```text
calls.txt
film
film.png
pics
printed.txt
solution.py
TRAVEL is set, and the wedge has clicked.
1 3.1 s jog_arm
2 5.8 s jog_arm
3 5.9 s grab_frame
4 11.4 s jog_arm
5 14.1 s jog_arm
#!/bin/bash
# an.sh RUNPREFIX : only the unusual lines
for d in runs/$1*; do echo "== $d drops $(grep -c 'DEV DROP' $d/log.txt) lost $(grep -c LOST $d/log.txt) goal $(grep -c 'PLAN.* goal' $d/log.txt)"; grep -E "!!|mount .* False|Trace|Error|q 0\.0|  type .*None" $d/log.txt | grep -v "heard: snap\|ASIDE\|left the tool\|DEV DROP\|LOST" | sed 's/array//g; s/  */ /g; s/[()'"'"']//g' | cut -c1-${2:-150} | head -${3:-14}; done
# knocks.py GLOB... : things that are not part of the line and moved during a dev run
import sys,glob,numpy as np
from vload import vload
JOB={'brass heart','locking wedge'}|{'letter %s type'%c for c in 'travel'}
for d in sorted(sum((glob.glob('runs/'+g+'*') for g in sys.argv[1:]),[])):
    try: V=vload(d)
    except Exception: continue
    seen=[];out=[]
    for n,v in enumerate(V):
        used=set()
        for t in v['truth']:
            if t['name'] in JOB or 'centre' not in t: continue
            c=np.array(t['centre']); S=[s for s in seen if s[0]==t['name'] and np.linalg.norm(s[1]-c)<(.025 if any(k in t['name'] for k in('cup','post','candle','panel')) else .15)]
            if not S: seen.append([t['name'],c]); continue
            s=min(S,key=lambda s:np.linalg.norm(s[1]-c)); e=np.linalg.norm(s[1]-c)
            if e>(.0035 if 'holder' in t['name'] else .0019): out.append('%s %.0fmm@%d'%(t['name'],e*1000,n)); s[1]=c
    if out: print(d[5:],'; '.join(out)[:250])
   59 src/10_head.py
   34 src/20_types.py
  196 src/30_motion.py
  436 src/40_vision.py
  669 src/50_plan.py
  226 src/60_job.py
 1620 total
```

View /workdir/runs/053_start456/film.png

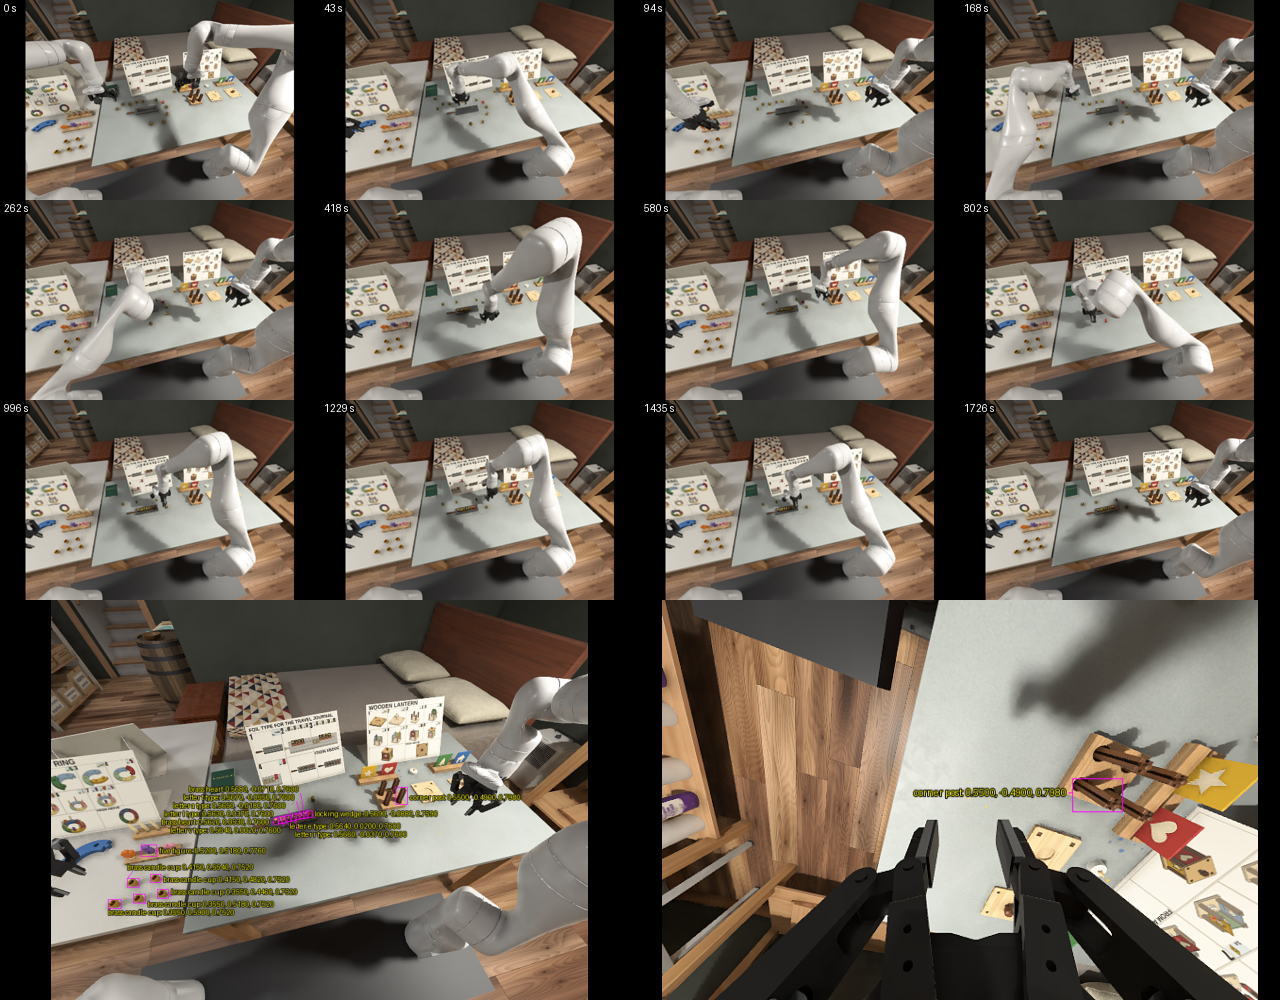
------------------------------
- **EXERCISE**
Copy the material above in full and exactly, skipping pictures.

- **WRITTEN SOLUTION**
```text
calls.txt
film
film.png
pics
printed.txt
solution.py
TRAVEL is set, and the wedge has clicked.
1 3.1 s jog_arm
2 5.8 s jog_arm
3 5.9 s grab_frame
4 11.4 s jog_arm
5 14.1 s jog_arm
#!/bin/bash
# an.sh RUNPREFIX : only the unusual lines
for d in runs/$1*; do echo "== $d drops $(grep -c 'DEV DROP' $d/log.txt) lost $(grep -c LOST $d/log.txt) goal $(grep -c 'PLAN.* goal' $d/log.txt)"; grep -E "!!|mount .* False|Trace|Error|q 0\.0|  type .*None" $d/log.txt | grep -v "heard: snap\|ASIDE\|left the tool\|DEV DROP\|LOST" | sed 's/array//g; s/  */ /g; s/[()'"'"']//g' | cut -c1-${2:-150} | head -${3:-14}; done
# knocks.py GLOB... : things that are not part of the line and moved during a dev run
import sys,glob,numpy as np
from vload import vload
JOB={'brass heart','locking wedge'}|{'letter %s type'%c for c in 'travel'}
for d in sorted(sum((glob.glob('runs/'+g+'*') for g in sys.argv[1:]),[])):
    try: V=vload(d)
    except Exception: continue
    seen=[];out=[]
    for n,v in enumerate(V):
        used=set()
        for t in v['truth']:
            if t['name'] in JOB or 'centre' not in t: continue
            c=np.array(t['centre']); S=[s for s in seen if s[0]==t['name'] and np.linalg.norm(s[1]-c)<(.025 if any(k in t['name'] for k in('cup','post','candle','panel')) else .15)]
            if not S: seen.append([t['name'],c]); continue
            s=min(S,key=lambda s:np.linalg.norm(s[1]-c)); e=np.linalg.norm(s[1]-c)
            if e>(.0035 if 'holder' in t['name'] else .0019): out.append('%s %.0fmm@%d'%(t['name'],e*1000,n)); s[1]=c
    if out: print(d[5:],'; '.join(out)[:250])
   59 src/10_head.py
   34 src/20_types.py
  196 src/30_motion.py
  436 src/40_vision.py
  669 src/50_plan.py
  226 src/60_job.py
 1620 total
```

View /workdir/runs/053_start456/film.png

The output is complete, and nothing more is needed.